Gli alleati forniranno all’Ucraina gli armamenti necessari per fronteggiare ancora meglio di quanto non stiano già eroicamente facendo l’invasione russa e sosterranno la popolazione civile con aiuti finanziari e umanitari. A porte chiuse inoltre il bilancio top secret di un mese di guerra ha delineato i moltissimi lati deboli dell’armata di Mosca, soprattutto l’inadeguatezza organizzativa e di coordinamento, la pessima manutenzione di mezzi e armamenti, nonché la fragilità psicofisica delle truppe, ma anche i punti di forza: la precisione dei lanci dei missili ipersonici e a lunga gittata coordinati dai rilevamenti satellitari, il prudente ricorso ai bombardamenti aerei ad alta quota, la sistematica tattica dell’accerchiamento e dell’annientamento dei centri abitati.

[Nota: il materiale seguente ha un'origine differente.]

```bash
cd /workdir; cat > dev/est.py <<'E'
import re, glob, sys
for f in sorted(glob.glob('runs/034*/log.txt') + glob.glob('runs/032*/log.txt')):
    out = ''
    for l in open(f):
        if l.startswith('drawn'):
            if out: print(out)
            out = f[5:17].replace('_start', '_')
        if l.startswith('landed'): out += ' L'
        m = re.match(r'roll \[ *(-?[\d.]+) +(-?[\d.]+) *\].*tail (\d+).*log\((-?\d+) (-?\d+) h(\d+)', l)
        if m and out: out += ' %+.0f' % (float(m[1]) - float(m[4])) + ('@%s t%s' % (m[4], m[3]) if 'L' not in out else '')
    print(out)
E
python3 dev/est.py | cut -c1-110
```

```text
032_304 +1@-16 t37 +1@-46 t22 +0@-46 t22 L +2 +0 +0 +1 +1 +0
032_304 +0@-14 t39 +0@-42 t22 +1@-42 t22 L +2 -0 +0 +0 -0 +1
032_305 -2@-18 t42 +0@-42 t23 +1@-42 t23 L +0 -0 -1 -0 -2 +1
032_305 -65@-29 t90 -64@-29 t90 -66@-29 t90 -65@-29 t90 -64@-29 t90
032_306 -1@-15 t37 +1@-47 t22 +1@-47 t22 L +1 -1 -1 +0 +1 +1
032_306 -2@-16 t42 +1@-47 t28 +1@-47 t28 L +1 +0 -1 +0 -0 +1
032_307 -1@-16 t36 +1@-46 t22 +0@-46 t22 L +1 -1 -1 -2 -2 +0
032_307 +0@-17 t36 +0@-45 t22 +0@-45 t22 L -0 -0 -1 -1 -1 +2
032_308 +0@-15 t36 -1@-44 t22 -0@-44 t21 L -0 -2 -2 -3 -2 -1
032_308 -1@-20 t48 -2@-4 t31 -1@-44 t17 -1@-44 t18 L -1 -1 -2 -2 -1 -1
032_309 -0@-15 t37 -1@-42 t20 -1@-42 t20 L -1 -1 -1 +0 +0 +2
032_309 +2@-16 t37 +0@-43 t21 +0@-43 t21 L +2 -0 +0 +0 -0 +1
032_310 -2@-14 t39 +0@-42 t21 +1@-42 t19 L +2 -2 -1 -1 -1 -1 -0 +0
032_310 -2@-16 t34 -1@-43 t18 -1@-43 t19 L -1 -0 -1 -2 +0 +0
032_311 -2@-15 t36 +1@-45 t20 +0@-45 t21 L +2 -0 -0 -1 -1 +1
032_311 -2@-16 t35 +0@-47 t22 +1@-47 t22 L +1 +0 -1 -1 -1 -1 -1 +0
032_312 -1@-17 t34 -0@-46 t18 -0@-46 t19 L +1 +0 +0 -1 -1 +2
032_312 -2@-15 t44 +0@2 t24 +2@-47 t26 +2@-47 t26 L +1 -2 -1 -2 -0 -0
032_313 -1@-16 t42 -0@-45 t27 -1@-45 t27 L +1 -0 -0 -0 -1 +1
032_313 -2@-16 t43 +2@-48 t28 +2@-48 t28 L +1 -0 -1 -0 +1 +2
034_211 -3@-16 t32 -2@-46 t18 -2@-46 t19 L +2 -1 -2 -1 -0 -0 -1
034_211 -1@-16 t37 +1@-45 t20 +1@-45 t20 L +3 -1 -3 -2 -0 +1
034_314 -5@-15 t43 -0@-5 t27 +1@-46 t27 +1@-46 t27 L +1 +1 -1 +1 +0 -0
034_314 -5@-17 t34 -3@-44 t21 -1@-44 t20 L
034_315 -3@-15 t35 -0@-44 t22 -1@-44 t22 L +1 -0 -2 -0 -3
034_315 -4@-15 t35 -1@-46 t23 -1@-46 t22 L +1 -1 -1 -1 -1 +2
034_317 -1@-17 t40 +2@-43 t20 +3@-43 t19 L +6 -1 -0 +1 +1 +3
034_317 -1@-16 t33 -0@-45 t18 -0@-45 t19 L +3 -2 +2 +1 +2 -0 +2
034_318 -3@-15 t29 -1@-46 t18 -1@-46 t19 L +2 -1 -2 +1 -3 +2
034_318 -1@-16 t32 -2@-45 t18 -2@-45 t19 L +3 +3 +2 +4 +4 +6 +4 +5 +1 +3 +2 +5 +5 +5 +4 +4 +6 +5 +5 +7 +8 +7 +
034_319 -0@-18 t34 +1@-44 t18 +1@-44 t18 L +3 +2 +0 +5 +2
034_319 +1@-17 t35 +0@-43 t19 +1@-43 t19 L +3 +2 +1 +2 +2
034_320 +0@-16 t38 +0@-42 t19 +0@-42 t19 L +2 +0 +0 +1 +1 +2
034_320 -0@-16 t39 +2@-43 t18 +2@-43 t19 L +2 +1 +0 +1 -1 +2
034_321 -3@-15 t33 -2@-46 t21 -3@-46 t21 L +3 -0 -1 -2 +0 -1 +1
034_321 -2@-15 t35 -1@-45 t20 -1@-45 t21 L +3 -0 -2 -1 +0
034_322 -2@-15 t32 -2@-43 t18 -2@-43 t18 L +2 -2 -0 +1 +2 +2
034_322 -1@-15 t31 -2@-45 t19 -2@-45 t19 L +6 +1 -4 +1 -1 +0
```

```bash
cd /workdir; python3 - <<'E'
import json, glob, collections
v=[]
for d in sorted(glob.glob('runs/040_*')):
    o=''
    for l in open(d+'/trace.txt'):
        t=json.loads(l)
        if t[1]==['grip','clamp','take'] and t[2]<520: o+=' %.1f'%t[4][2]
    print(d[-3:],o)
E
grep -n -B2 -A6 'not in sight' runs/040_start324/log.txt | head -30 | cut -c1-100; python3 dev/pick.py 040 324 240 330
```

“Anche se non è possibile coinvolgere né Nato né Ue nella garanzia di una no fly zone”, ha precisato il Premier Mario Draghi, a preoccupare i leader occidentali sono i possibili colpi di coda di un Putin stretto fra il fallimentare andamento dell’invasione e il tracollo economico.

Preoccupazioni bilanciate, come hanno annunciato il Presidente americano Biden, il segretario della Nato Stoltemberg, il Premier inglese Johnson, il Presidente Francese Macron e il Presidente del Consiglio italiano, col potenziamento dell’intero sistema difensivo dell’Alleanza atlantica ai confini con l’Ucraina, la Bielorussia, e per quanto riguarda i paesi baltici con la stessa federazione russa.

Positivo il riferimento di Stoltemberg alla Cina. Pechino avrebbe informalmente confermato, in particolare durante la recente videoconferenza fra Biden e Xi Jinping,  che non fornirà armamenti a Mosca e attiverà interventi diplomatici per porre fine al conflitto. Non ha detto come, ma è già qualcosa.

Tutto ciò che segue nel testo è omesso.